Стас присел возле трупов. Внимательно осмотрел ногти.
У всех членов семьи они были аккуратно подстрижены, убраны кутикулы, края ногтей с щепетильной дотошностью подпилены и обработаны. В том числе у отца и сына.
Стас задержал взгляд на мёртвом мальчике. Ребенок среди больших тел взрослых смотрелся особенно жалостливо и печально. Ему было не больше шести-семи лет. На детском личике застыло робкое, испуганное выражение. Из-за приоткрытого рта с чёрными губами казалось, мальчик не то чем-то удивлен, не то кричит без звука, но живые уже не в состоянии услышать его голос.

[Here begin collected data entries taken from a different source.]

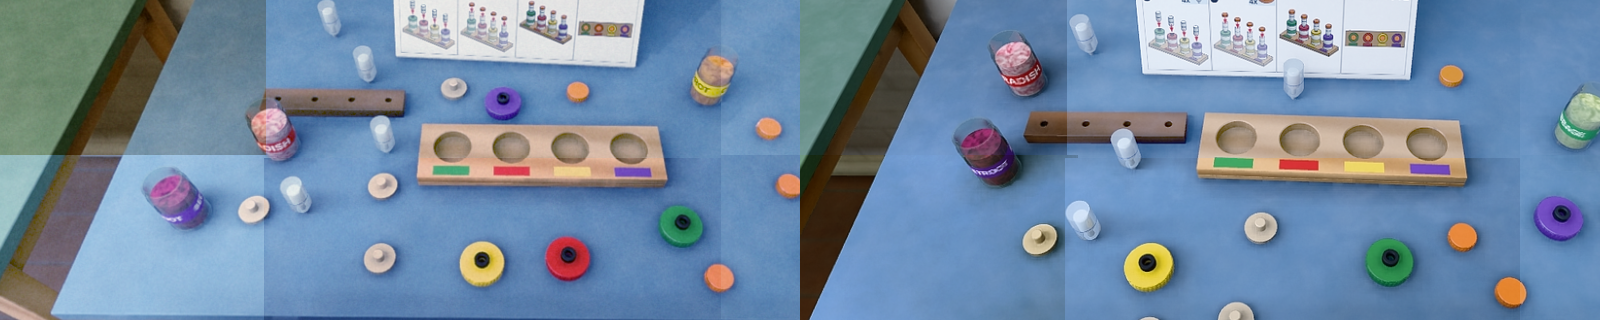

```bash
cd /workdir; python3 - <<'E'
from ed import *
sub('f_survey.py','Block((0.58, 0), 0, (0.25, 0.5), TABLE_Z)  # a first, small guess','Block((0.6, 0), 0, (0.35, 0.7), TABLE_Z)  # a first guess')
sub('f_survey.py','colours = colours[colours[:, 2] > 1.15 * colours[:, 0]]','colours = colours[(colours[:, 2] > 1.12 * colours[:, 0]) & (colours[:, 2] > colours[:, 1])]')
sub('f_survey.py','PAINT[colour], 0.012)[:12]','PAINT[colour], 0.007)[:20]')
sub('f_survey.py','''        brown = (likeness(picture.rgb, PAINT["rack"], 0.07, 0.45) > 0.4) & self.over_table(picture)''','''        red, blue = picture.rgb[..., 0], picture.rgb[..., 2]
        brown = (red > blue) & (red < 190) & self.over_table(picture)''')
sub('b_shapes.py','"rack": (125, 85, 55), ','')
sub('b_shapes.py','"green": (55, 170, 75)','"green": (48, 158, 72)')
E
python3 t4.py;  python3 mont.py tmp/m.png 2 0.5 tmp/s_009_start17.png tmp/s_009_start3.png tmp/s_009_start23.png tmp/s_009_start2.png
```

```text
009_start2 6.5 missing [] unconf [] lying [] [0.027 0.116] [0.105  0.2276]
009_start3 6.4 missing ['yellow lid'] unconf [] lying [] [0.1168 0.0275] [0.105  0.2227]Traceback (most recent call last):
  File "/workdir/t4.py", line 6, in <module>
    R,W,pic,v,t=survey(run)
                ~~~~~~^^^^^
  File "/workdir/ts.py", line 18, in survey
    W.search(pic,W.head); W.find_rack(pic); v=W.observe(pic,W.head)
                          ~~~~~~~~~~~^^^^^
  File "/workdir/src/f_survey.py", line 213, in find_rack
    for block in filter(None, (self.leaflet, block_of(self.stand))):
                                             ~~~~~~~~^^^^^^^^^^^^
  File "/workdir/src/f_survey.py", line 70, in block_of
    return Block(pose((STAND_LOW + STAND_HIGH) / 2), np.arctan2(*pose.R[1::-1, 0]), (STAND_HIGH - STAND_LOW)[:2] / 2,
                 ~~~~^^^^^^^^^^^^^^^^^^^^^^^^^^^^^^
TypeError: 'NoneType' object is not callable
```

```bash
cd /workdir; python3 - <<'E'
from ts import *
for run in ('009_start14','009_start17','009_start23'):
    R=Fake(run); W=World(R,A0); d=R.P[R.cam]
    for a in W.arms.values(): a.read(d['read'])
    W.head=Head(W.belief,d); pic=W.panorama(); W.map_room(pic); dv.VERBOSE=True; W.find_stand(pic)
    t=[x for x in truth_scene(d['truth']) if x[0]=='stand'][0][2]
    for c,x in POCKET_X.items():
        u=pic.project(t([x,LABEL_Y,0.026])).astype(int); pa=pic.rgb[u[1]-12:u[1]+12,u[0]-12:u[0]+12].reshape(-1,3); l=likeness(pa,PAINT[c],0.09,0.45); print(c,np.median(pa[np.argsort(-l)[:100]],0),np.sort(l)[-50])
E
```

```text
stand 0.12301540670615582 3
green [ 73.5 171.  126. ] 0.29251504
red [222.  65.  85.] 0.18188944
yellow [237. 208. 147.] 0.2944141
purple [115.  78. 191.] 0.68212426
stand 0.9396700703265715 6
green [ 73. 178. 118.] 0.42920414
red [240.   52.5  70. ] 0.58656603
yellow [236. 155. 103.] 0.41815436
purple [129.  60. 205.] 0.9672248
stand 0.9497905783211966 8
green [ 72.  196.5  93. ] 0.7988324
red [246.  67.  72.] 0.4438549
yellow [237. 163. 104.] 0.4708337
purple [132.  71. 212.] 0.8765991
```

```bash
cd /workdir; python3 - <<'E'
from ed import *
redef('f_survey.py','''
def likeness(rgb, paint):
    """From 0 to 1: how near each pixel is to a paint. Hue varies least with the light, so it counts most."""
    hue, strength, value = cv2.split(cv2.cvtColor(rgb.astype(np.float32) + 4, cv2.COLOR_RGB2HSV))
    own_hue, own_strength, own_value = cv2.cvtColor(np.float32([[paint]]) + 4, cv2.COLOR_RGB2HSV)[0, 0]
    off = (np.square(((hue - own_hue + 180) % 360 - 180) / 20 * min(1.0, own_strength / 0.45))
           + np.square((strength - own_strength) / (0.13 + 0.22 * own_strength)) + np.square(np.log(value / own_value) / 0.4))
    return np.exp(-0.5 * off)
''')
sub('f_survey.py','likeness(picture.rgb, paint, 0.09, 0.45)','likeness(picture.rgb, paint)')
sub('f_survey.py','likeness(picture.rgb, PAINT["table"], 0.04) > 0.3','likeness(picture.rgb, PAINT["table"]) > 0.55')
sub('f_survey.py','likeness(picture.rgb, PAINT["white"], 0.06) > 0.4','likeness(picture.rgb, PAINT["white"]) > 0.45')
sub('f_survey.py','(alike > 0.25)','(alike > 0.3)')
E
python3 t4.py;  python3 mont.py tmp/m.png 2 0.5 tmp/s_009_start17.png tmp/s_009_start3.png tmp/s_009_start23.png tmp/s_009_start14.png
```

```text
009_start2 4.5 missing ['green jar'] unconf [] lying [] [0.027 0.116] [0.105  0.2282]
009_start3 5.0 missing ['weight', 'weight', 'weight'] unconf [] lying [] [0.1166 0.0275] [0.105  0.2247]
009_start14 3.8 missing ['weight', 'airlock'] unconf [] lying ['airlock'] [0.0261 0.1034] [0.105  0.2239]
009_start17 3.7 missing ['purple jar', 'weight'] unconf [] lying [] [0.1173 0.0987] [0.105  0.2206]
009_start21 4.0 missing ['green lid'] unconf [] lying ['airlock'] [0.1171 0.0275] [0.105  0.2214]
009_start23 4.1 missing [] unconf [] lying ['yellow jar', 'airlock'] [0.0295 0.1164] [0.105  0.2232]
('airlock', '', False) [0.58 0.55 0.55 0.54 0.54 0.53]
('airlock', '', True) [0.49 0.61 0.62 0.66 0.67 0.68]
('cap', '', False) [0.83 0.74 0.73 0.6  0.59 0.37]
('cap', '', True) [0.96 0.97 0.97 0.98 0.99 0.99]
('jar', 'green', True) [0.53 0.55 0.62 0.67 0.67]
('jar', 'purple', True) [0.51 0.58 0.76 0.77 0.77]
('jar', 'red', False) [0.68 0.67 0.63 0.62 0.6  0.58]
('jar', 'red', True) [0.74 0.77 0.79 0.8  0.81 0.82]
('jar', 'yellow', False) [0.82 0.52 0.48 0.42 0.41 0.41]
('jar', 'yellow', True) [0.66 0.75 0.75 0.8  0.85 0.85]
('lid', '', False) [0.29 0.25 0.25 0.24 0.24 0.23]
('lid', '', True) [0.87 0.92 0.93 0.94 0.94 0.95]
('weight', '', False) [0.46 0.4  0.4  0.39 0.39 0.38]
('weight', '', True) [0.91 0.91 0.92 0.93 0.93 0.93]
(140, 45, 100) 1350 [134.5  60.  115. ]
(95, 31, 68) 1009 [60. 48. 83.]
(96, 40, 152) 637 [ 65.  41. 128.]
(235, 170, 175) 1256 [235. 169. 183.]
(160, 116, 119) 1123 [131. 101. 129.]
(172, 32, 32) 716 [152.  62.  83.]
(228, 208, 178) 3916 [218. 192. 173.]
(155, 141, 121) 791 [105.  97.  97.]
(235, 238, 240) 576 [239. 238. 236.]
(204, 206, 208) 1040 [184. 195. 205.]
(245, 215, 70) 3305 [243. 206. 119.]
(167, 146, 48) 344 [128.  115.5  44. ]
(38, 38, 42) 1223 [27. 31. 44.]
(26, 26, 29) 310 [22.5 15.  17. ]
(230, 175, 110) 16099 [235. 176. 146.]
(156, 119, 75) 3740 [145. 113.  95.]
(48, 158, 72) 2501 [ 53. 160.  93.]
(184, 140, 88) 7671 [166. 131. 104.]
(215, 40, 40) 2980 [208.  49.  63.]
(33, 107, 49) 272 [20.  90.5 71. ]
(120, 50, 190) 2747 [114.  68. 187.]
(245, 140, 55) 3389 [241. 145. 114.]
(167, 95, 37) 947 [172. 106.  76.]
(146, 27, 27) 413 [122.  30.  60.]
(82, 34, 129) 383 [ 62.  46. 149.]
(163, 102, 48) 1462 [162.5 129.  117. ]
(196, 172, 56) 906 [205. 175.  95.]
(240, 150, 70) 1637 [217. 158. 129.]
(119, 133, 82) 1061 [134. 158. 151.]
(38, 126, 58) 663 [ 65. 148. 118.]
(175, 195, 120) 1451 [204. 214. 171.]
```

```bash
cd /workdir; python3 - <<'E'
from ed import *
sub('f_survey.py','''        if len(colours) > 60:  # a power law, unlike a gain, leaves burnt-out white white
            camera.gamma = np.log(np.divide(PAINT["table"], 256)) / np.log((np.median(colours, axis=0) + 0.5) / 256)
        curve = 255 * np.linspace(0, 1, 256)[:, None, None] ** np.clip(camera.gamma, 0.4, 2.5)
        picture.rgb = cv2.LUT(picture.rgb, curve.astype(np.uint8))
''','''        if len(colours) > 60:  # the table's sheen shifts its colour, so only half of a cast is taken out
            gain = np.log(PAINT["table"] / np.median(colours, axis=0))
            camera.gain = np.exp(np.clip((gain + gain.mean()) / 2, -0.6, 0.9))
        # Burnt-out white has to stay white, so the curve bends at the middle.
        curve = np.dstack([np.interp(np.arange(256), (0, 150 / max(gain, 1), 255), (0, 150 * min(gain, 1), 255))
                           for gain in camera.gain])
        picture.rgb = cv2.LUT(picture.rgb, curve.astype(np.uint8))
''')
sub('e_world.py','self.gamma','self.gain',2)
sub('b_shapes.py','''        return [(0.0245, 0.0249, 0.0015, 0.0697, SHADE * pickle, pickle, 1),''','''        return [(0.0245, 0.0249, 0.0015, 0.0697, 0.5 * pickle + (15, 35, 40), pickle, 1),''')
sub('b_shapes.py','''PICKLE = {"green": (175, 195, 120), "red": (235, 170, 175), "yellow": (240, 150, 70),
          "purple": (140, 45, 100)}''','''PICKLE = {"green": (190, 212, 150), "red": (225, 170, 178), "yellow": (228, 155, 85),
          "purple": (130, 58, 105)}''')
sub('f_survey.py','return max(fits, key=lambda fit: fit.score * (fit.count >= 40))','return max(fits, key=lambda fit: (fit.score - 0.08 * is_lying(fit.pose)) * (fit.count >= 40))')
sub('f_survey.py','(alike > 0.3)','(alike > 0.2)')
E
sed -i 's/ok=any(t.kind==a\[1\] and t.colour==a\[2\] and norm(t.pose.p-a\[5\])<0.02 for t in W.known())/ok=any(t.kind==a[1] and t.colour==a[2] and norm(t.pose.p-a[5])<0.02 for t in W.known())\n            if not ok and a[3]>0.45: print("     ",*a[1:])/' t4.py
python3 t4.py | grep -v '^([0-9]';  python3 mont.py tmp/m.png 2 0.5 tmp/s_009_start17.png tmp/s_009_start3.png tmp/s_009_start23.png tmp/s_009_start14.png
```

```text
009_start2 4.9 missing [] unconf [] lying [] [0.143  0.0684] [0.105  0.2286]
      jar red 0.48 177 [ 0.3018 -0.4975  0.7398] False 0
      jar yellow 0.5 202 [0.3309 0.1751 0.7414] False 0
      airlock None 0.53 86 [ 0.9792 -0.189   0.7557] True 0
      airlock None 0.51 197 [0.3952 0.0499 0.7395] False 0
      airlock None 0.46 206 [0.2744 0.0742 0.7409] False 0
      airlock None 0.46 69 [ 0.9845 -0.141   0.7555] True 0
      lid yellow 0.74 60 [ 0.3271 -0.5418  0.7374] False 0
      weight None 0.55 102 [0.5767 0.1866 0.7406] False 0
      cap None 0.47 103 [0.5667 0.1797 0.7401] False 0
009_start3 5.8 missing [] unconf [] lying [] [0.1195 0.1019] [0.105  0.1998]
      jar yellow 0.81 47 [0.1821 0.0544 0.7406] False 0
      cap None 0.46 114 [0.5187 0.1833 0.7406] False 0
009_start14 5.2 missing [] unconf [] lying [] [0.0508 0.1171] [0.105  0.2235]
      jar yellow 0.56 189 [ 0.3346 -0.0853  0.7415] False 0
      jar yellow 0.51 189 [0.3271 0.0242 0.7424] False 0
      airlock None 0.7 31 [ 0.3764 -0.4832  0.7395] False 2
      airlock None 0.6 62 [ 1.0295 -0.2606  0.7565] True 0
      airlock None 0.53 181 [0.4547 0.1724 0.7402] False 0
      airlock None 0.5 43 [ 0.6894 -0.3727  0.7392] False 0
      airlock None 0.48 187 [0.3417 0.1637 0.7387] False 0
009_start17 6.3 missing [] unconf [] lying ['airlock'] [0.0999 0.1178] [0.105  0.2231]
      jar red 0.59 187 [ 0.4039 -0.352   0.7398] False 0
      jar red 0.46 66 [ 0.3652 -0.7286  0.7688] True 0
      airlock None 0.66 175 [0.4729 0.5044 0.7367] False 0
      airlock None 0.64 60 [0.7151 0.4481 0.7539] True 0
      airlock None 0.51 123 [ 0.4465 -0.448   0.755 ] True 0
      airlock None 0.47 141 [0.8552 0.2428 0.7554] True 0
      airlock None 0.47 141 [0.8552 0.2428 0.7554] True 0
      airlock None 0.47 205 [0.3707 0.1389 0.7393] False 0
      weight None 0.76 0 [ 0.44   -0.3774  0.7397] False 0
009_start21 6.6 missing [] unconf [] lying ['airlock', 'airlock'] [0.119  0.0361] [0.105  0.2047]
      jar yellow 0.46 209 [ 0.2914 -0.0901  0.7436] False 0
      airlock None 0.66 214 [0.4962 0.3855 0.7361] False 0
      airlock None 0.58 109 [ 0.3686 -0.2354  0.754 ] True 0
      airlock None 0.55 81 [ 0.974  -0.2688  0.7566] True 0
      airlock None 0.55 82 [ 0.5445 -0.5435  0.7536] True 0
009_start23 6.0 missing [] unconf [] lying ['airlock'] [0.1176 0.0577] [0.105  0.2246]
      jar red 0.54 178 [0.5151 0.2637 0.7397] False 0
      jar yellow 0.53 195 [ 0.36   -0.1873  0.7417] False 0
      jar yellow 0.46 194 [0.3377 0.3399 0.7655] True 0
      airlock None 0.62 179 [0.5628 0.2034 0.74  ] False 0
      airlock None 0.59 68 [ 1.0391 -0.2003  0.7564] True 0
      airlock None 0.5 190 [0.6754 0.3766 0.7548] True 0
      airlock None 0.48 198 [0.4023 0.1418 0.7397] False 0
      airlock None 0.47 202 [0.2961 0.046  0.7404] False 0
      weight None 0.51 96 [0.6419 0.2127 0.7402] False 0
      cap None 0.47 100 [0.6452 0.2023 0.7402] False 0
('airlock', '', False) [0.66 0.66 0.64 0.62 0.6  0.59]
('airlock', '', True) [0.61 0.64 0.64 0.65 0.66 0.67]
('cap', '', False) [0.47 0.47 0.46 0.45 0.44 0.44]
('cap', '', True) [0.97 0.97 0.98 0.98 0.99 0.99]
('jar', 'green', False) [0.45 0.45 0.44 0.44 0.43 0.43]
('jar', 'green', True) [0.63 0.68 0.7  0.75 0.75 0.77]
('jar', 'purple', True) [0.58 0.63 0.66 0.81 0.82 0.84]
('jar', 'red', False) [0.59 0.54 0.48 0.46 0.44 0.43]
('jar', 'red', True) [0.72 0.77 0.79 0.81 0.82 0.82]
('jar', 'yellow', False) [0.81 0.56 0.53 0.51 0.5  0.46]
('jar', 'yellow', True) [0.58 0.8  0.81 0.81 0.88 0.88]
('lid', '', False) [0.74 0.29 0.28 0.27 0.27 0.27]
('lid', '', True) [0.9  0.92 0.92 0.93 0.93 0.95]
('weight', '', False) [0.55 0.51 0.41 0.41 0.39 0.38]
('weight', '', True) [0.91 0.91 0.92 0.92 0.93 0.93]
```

Корнилов вздохнул, выпрямился. Сунув руки в карманы куртки, ещё раз осмотрел тела. У неискушенного сыщика могло бы сложиться впечатление, что убийца проявил чрезмерное почтение к убитым им людям. Однако на деле он всего лишь отдавал дань своей болезненной склонности к перфекционизму. А эти люди — всего лишь инструменты или материал для его творения, для выражения его мысли, его идеи. И именно то, как убийца хладнокровно, с присущей практичностью, без тени сожаления уподобил живых людей бездушному материалу для своей работы, выдавало его истинное отношение к жертвам. И вот это действительно по-настоящему вселяло в душу тугой, угрожающий, пульсирующий клубок страха. Клубок переплетенных кошмарных представлений, навязчивых мыслей, панических суждений и нервозных опасений.
А ещё, глядя на четыре выбеленных тела с чёрными волосами, Стас внезапно чётко уяснил: совершивший это обожает то, что делает. Он пребывает в настоящем эстетическом экстазе, когда совершает это, когда убивает, когда творит…
Представив себе больную экзальтацию убийцы во время совершаемого им жуткого действа, Стас почувствовал морозную оторопь, пробежавшую по коже. Можно не сомневаться, что вскоре он это повторит. И совсем не через восемь месяцев, как сейчас. Раньше. Намного раньше.
Роза Хейфец, домработница и няня, что работала в этом доме, выглядела ужасно: испуганная, заплаканная, с покрасневшим лицом и остатками туши под левым нижним веком. У неё дрожали губы, в глазах блестели слёзы. Вокруг глаз кожа покраснела и опухла от слёз и попыток стереть растекшуюся тушь.
Женщина сидела в машине скорой помощи и пила травяной чай, когда Стас забрался к ней и сел напротив.
— Подполковник Корнилов, — представился Стас. — Вы не против, если я задам вам несколько вопросов?
— Конечно задавайте, — кивнула она и чуть вжала голову в плечи.
На вид ей было около тридцати. Темноволосая, с тусклыми серыми глазами и немного растрепанными волосами.
Стас обратил внимание, что чашка в её руке подрагивает и жидкость чуть-чуть плещется.